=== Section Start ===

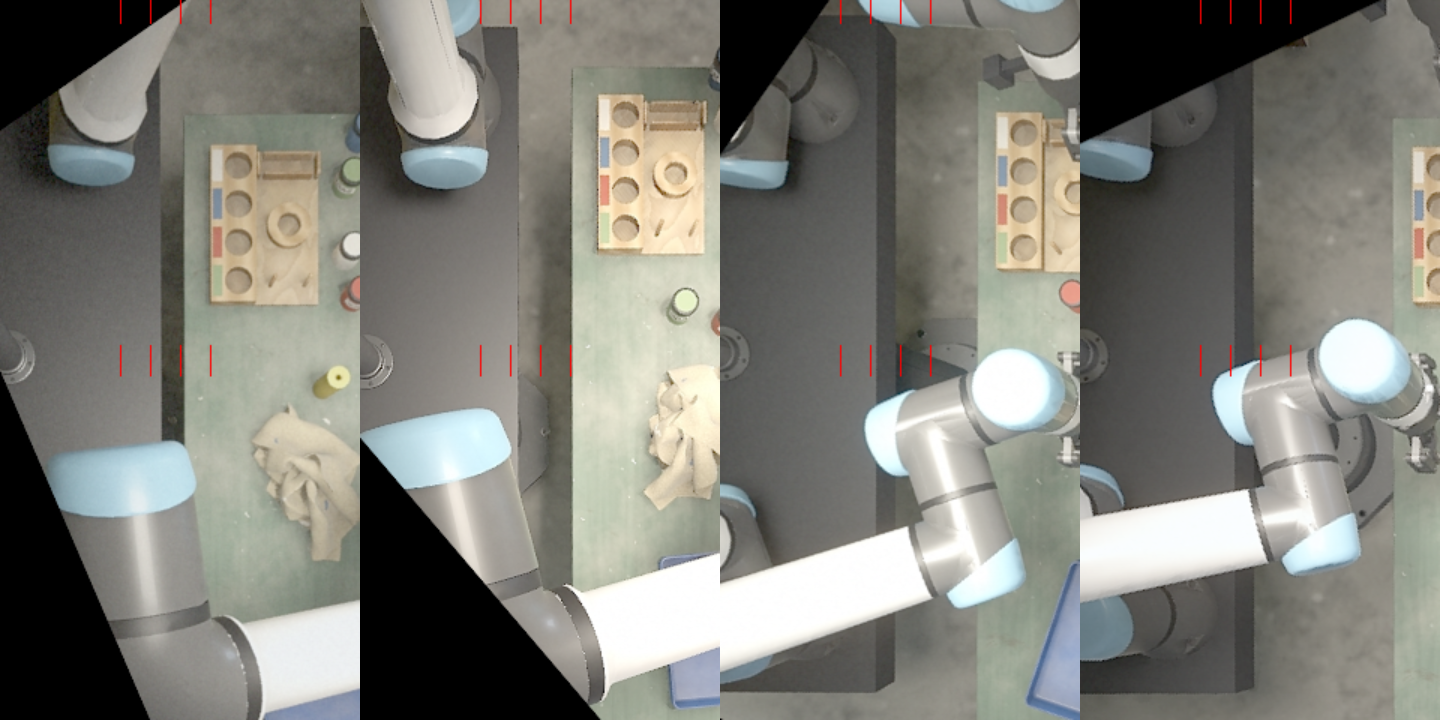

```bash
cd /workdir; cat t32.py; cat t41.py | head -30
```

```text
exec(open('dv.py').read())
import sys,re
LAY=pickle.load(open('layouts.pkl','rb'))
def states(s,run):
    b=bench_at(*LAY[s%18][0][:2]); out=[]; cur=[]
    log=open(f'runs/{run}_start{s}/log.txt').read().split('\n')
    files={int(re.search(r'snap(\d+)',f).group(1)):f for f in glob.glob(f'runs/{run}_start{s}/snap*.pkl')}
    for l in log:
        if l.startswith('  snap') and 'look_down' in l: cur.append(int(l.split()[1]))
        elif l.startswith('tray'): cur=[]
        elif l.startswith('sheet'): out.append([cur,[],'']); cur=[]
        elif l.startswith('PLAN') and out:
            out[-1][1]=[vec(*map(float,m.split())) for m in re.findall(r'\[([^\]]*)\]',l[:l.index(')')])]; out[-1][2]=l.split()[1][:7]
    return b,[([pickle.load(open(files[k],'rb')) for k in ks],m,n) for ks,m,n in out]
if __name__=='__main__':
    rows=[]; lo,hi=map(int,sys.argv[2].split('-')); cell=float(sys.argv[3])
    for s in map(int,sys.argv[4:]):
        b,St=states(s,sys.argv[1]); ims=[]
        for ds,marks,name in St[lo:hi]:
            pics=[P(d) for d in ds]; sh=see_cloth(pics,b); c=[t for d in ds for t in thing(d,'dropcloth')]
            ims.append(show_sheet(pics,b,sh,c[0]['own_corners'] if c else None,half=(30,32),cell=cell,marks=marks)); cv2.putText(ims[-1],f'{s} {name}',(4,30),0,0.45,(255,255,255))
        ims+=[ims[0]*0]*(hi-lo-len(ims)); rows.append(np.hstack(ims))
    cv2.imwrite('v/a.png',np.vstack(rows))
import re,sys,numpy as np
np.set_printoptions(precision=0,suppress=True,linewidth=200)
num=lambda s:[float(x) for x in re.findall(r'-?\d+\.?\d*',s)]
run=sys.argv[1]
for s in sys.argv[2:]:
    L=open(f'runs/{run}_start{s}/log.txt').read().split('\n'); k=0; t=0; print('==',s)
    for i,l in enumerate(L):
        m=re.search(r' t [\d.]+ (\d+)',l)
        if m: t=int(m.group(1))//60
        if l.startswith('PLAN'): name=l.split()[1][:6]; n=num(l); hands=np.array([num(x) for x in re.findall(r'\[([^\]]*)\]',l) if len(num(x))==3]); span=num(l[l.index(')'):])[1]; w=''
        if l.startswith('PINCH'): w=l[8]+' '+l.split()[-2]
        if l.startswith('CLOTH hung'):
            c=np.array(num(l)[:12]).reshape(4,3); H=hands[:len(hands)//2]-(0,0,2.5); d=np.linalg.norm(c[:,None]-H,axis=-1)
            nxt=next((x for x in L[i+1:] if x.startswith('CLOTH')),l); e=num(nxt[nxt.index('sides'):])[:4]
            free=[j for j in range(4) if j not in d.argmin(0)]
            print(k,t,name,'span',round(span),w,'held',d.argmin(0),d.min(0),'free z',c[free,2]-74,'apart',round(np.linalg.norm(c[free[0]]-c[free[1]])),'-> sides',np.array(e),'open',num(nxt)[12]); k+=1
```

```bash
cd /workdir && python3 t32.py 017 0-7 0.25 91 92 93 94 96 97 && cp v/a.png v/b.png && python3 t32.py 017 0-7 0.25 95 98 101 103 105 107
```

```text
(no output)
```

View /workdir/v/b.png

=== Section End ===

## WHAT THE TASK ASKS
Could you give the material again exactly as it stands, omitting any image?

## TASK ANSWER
```bash
cd /workdir; cat t32.py; cat t41.py | head -30
```

```text
exec(open('dv.py').read())
import sys,re
LAY=pickle.load(open('layouts.pkl','rb'))
def states(s,run):
    b=bench_at(*LAY[s%18][0][:2]); out=[]; cur=[]
    log=open(f'runs/{run}_start{s}/log.txt').read().split('\n')
    files={int(re.search(r'snap(\d+)',f).group(1)):f for f in glob.glob(f'runs/{run}_start{s}/snap*.pkl')}
    for l in log:
        if l.startswith('  snap') and 'look_down' in l: cur.append(int(l.split()[1]))
        elif l.startswith('tray'): cur=[]
        elif l.startswith('sheet'): out.append([cur,[],'']); cur=[]
        elif l.startswith('PLAN') and out:
            out[-1][1]=[vec(*map(float,m.split())) for m in re.findall(r'\[([^\]]*)\]',l[:l.index(')')])]; out[-1][2]=l.split()[1][:7]
    return b,[([pickle.load(open(files[k],'rb')) for k in ks],m,n) for ks,m,n in out]
if __name__=='__main__':
    rows=[]; lo,hi=map(int,sys.argv[2].split('-')); cell=float(sys.argv[3])
    for s in map(int,sys.argv[4:]):
        b,St=states(s,sys.argv[1]); ims=[]
        for ds,marks,name in St[lo:hi]:
            pics=[P(d) for d in ds]; sh=see_cloth(pics,b); c=[t for d in ds for t in thing(d,'dropcloth')]
            ims.append(show_sheet(pics,b,sh,c[0]['own_corners'] if c else None,half=(30,32),cell=cell,marks=marks)); cv2.putText(ims[-1],f'{s} {name}',(4,30),0,0.45,(255,255,255))
        ims+=[ims[0]*0]*(hi-lo-len(ims)); rows.append(np.hstack(ims))
    cv2.imwrite('v/a.png',np.vstack(rows))
import re,sys,numpy as np
np.set_printoptions(precision=0,suppress=True,linewidth=200)
num=lambda s:[float(x) for x in re.findall(r'-?\d+\.?\d*',s)]
run=sys.argv[1]
for s in sys.argv[2:]:
    L=open(f'runs/{run}_start{s}/log.txt').read().split('\n'); k=0; t=0; print('==',s)
    for i,l in enumerate(L):
        m=re.search(r' t [\d.]+ (\d+)',l)
        if m: t=int(m.group(1))//60
        if l.startswith('PLAN'): name=l.split()[1][:6]; n=num(l); hands=np.array([num(x) for x in re.findall(r'\[([^\]]*)\]',l) if len(num(x))==3]); span=num(l[l.index(')'):])[1]; w=''
        if l.startswith('PINCH'): w=l[8]+' '+l.split()[-2]
        if l.startswith('CLOTH hung'):
            c=np.array(num(l)[:12]).reshape(4,3); H=hands[:len(hands)//2]-(0,0,2.5); d=np.linalg.norm(c[:,None]-H,axis=-1)
            nxt=next((x for x in L[i+1:] if x.startswith('CLOTH')),l); e=num(nxt[nxt.index('sides'):])[:4]
            free=[j for j in range(4) if j not in d.argmin(0)]
            print(k,t,name,'span',round(span),w,'held',d.argmin(0),d.min(0),'free z',c[free,2]-74,'apart',round(np.linalg.norm(c[free[0]]-c[free[1]])),'-> sides',np.array(e),'open',num(nxt)[12]); k+=1
```

```bash
cd /workdir && python3 t32.py 017 0-7 0.25 91 92 93 94 96 97 && cp v/a.png v/b.png && python3 t32.py 017 0-7 0.25 95 98 101 103 105 107
```

```text
(no output)
```

View /workdir/v/b.png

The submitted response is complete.